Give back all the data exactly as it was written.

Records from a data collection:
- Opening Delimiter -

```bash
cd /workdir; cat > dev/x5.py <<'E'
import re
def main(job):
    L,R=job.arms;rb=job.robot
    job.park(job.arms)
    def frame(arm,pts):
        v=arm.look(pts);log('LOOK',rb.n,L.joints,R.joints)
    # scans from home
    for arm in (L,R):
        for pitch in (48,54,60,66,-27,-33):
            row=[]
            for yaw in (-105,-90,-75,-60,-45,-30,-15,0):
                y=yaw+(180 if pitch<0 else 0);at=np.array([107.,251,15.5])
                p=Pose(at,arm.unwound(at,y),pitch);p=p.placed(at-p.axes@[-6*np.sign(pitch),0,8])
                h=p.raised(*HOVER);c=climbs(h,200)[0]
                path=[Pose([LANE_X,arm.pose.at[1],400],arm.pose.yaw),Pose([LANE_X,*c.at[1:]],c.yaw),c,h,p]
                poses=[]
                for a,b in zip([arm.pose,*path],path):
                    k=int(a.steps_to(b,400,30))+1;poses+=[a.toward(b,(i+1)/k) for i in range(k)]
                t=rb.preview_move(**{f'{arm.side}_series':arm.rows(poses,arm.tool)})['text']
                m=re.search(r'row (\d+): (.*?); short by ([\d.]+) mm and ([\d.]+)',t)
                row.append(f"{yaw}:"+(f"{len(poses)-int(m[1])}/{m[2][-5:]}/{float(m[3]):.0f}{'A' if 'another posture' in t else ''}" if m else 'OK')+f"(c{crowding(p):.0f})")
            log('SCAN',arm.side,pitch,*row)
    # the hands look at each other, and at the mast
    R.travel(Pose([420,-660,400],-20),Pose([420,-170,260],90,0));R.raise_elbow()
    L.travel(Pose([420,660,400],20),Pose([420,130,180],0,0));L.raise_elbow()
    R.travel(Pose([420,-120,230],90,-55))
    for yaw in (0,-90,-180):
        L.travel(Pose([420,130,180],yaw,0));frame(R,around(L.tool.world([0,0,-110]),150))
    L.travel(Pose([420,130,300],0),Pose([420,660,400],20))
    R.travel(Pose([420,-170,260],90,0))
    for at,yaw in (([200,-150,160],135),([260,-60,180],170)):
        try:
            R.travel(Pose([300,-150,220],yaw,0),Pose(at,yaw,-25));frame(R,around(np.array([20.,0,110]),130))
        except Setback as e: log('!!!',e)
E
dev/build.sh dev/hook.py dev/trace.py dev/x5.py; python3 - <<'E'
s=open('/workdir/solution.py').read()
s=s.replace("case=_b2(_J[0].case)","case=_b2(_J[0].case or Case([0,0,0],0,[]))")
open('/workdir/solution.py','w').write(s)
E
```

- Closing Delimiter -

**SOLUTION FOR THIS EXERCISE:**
```bash
cd /workdir; cat > dev/x5.py <<'E'
import re
def main(job):
    L,R=job.arms;rb=job.robot
    job.park(job.arms)
    def frame(arm,pts):
        v=arm.look(pts);log('LOOK',rb.n,L.joints,R.joints)
    # scans from home
    for arm in (L,R):
        for pitch in (48,54,60,66,-27,-33):
            row=[]
            for yaw in (-105,-90,-75,-60,-45,-30,-15,0):
                y=yaw+(180 if pitch<0 else 0);at=np.array([107.,251,15.5])
                p=Pose(at,arm.unwound(at,y),pitch);p=p.placed(at-p.axes@[-6*np.sign(pitch),0,8])
                h=p.raised(*HOVER);c=climbs(h,200)[0]
                path=[Pose([LANE_X,arm.pose.at[1],400],arm.pose.yaw),Pose([LANE_X,*c.at[1:]],c.yaw),c,h,p]
                poses=[]
                for a,b in zip([arm.pose,*path],path):
                    k=int(a.steps_to(b,400,30))+1;poses+=[a.toward(b,(i+1)/k) for i in range(k)]
                t=rb.preview_move(**{f'{arm.side}_series':arm.rows(poses,arm.tool)})['text']
                m=re.search(r'row (\d+): (.*?); short by ([\d.]+) mm and ([\d.]+)',t)
                row.append(f"{yaw}:"+(f"{len(poses)-int(m[1])}/{m[2][-5:]}/{float(m[3]):.0f}{'A' if 'another posture' in t else ''}" if m else 'OK')+f"(c{crowding(p):.0f})")
            log('SCAN',arm.side,pitch,*row)
    # the hands look at each other, and at the mast
    R.travel(Pose([420,-660,400],-20),Pose([420,-170,260],90,0));R.raise_elbow()
    L.travel(Pose([420,660,400],20),Pose([420,130,180],0,0));L.raise_elbow()
    R.travel(Pose([420,-120,230],90,-55))
    for yaw in (0,-90,-180):
        L.travel(Pose([420,130,180],yaw,0));frame(R,around(L.tool.world([0,0,-110]),150))
    L.travel(Pose([420,130,300],0),Pose([420,660,400],20))
    R.travel(Pose([420,-170,260],90,0))
    for at,yaw in (([200,-150,160],135),([260,-60,180],170)):
        try:
            R.travel(Pose([300,-150,220],yaw,0),Pose(at,yaw,-25));frame(R,around(np.array([20.,0,110]),130))
        except Setback as e: log('!!!',e)
E
dev/build.sh dev/hook.py dev/trace.py dev/x5.py; python3 - <<'E'
s=open('/workdir/solution.py').read()
s=s.replace("case=_b2(_J[0].case)","case=_b2(_J[0].case or Case([0,0,0],0,[]))")
open('/workdir/solution.py','w').write(s)
E
```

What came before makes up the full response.